アトピー性皮膚炎の発症や悪化を防ぐためには、「皮膚のバリア機能を守ること」と「刺激因子を遠ざけること」**の2点が極めて重要です。
2026年現在の最新の知見に基づいた、今後10年を見据えた具体的な対処法をまとめました。
- 「バリア機能」の維持(保湿の徹底)
皮膚の表面にある角質層が正常に機能していれば、アレルゲンの侵入を防げます。
- 1日2回の保湿: 入浴後(10分以内)だけでなく、朝も保湿剤を塗ることで、1日中バリア機能を維持します。
- 正しい洗浄: 石鹸をしっかり泡立て、手で優しく洗います。ナイロンタオルなどでこすると、バリア機能が物理的に破壊されるため厳禁です。
- 38〜40℃のぬるま湯: 熱すぎるお湯は、皮膚の保湿成分であるセラミドを流し出してしまうため、ぬるめのお湯を選んでください。
- 環境因子(アレルゲン・刺激物)の除去
外からの刺激を最小限に抑えます。
- 衣類の素材選び: 化学繊維(ポリエステルやナイロン)は静電気を発生させ、皮膚の痒みを誘発します。肌に直接触れるものは、オーガニックコットン(GOTS認証等)などの低刺激な天然素材を選ぶのが理想的です。

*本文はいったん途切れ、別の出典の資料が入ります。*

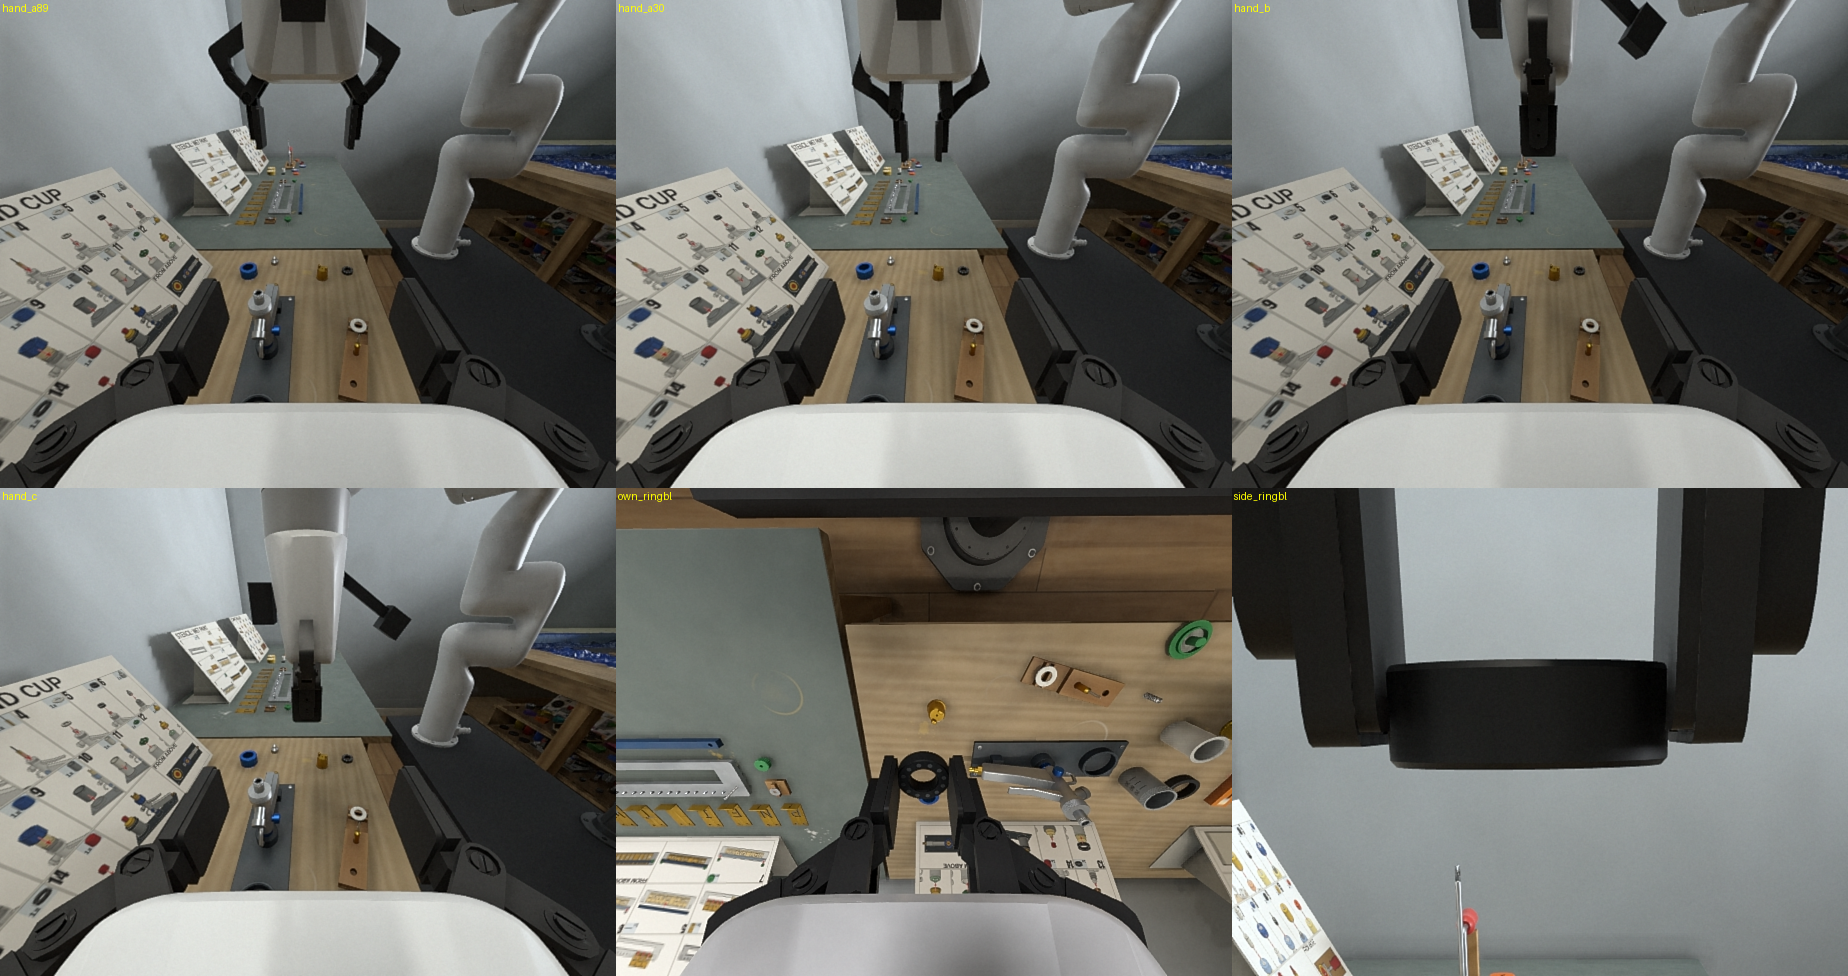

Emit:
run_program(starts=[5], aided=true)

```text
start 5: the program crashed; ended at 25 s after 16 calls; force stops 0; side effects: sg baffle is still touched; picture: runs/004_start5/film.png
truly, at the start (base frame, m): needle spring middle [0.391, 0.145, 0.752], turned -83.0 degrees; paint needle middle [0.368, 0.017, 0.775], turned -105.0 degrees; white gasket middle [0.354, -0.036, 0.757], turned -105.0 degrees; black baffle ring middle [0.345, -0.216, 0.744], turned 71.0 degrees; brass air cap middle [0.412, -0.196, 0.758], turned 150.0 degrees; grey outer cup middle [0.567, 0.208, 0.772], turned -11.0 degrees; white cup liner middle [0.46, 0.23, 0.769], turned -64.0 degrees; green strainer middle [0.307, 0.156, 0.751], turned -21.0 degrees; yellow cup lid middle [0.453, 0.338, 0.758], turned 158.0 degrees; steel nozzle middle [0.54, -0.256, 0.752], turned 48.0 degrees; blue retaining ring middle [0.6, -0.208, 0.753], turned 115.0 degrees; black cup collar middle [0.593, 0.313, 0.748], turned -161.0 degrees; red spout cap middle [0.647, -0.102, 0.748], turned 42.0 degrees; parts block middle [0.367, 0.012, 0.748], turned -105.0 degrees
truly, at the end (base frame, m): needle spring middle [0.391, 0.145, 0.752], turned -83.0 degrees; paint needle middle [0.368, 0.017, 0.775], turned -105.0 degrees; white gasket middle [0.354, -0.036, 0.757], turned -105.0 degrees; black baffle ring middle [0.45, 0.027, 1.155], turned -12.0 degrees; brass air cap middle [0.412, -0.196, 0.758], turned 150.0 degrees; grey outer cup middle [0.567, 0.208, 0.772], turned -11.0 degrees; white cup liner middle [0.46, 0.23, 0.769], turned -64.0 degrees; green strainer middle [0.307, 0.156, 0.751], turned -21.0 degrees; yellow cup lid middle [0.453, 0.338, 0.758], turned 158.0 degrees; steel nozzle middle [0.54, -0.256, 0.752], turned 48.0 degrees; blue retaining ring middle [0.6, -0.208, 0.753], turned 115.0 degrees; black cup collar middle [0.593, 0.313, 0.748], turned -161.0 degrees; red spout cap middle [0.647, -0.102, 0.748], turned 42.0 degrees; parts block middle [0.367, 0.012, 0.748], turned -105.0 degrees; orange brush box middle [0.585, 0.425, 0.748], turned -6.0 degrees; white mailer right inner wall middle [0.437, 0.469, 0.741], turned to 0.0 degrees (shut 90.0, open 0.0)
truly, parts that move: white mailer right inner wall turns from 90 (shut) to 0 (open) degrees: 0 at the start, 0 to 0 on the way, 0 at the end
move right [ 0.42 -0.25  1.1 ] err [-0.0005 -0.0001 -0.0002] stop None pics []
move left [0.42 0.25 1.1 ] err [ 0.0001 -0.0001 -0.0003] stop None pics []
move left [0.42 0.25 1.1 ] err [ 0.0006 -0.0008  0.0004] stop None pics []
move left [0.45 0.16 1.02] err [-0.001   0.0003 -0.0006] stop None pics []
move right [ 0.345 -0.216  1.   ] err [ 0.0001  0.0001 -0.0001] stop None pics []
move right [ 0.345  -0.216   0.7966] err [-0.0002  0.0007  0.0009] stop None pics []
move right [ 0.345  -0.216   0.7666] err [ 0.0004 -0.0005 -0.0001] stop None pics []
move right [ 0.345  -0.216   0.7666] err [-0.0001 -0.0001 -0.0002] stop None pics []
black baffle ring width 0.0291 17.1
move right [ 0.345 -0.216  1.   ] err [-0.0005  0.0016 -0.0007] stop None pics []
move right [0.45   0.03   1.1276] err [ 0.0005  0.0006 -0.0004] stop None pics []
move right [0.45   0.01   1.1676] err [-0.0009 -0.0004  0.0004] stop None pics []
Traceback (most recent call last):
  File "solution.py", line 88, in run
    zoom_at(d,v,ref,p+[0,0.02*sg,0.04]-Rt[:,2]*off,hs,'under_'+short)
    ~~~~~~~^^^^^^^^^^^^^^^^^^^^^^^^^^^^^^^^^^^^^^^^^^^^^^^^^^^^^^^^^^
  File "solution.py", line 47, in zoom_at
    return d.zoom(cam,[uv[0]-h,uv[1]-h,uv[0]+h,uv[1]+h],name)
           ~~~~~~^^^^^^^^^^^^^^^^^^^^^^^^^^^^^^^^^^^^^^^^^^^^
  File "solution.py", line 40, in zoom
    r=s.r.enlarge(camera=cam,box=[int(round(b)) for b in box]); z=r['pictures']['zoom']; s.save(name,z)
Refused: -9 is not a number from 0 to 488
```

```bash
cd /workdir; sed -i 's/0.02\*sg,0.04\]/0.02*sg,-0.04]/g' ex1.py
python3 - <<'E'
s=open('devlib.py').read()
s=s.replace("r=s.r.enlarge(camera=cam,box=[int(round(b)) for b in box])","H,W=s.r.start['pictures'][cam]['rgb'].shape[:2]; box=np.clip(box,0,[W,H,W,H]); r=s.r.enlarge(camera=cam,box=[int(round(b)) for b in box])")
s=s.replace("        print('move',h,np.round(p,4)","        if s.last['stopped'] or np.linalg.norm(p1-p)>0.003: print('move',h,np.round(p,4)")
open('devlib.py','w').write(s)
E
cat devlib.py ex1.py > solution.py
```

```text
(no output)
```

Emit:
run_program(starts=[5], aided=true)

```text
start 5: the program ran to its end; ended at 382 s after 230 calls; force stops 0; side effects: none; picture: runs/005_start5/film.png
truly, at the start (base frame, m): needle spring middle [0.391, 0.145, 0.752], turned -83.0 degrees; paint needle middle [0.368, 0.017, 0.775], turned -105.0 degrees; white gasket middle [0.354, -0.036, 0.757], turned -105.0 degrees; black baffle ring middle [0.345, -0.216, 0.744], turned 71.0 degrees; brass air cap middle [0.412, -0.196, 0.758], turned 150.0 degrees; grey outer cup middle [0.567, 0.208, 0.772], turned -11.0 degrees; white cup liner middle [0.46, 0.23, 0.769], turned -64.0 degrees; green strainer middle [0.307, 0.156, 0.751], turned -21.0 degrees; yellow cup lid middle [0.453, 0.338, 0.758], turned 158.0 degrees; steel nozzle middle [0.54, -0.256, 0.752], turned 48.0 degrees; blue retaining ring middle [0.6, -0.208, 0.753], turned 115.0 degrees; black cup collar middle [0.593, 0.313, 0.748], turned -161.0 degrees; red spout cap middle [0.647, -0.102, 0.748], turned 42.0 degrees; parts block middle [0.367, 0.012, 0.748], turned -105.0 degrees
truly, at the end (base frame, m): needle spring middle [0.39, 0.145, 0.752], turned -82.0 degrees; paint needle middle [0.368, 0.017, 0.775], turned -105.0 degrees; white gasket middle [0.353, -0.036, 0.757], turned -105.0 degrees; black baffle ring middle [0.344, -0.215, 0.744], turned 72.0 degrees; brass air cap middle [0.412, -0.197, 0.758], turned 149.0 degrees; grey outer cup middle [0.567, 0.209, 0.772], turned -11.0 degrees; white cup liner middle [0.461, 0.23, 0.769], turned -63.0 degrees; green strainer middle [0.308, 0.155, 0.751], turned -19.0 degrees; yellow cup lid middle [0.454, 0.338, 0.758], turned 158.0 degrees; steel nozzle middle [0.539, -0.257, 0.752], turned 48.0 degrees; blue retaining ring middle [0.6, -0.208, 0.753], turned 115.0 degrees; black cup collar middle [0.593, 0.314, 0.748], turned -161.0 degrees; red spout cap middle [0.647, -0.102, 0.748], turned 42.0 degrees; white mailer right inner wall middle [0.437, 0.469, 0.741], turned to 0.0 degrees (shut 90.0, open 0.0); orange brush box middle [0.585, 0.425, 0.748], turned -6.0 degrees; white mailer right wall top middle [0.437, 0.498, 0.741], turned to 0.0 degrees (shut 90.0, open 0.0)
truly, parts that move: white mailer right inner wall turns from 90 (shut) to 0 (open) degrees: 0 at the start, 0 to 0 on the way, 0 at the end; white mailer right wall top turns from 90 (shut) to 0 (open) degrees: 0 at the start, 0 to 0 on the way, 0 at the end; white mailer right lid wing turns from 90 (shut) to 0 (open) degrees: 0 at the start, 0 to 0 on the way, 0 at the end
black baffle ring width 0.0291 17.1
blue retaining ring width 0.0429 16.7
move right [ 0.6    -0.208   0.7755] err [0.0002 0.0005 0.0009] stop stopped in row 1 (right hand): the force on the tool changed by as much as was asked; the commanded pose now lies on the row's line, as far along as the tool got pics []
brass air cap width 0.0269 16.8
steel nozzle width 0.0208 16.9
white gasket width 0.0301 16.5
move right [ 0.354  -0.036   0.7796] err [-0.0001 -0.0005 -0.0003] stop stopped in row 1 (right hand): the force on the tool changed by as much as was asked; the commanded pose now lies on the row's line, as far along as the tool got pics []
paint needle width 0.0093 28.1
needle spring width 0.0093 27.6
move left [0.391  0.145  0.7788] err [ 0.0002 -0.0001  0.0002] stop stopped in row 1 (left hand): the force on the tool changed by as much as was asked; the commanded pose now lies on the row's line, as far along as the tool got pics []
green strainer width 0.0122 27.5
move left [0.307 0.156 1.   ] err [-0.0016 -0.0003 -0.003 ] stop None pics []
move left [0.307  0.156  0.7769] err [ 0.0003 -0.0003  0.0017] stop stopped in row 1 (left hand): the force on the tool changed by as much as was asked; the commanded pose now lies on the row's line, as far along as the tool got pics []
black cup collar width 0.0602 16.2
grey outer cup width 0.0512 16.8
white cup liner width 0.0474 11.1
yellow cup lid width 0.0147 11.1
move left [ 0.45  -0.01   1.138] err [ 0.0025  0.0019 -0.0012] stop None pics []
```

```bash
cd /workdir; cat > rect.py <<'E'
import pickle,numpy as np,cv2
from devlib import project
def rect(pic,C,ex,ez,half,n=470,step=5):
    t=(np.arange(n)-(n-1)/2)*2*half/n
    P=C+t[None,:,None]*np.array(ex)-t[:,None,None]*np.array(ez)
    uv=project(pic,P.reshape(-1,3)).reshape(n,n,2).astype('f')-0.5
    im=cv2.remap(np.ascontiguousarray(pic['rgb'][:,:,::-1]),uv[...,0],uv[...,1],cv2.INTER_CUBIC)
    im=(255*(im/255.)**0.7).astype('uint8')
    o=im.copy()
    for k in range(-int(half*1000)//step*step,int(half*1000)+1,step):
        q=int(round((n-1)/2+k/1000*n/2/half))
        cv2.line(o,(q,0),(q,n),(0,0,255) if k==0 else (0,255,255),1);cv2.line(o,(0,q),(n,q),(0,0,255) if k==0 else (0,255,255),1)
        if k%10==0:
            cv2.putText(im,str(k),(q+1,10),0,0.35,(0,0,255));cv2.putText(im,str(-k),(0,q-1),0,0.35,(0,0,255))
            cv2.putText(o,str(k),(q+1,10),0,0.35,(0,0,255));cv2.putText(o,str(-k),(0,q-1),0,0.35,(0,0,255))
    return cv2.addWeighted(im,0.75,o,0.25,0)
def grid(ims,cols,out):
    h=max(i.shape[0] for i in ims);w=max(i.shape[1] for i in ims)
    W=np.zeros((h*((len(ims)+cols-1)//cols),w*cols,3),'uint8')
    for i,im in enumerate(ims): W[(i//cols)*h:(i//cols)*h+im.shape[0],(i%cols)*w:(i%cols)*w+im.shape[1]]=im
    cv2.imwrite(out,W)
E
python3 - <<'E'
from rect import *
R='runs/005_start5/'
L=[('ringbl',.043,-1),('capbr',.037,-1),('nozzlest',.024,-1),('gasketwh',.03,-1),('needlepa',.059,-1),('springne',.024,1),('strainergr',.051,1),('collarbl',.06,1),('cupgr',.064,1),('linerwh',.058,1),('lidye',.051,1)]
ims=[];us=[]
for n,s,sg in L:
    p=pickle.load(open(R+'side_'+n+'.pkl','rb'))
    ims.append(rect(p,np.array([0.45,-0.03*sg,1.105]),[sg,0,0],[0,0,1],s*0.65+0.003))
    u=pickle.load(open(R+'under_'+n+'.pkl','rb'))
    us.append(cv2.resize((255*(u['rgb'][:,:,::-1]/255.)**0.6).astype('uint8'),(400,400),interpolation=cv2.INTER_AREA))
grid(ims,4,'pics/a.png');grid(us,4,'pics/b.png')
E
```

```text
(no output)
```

- ダニ・ハウスダスト対策: こまめな掃除と寝具の乾燥を行い、室内環境を清潔に保ちます。
- 汗の処理: 汗は放置すると刺激物になります。汗をかいたら濡れタオルで押さえるように拭くか、早めにシャワーで流してください。
- 腸内環境と食事の管理
免疫の7割は腸にあると言われており、皮膚の状態と密接に関係しています。
- 食物繊維と発酵食品: 腸内細菌叢(マイクロバイオーム)を整えることで、免疫系の過剰反応を抑えます。
- 良質な脂質の摂取: オメガ3系脂肪酸(魚油や亜麻仁油など)は炎症を抑える働きがあります。逆に、加工食品に含まれる添加物や過剰な糖分は炎症を助長する可能性があります。
- ストレスケアと睡眠
- 自律神経の安定: ストレスは皮膚の痒みを感じる閾値を下げてしまいます。
- 質の高い睡眠: 皮膚の修復は睡眠中に行われます。特に2026年現在はデジタル機器による睡眠の質の低下が懸念されているため、就寝前のスクリーンタイム制限も有効です。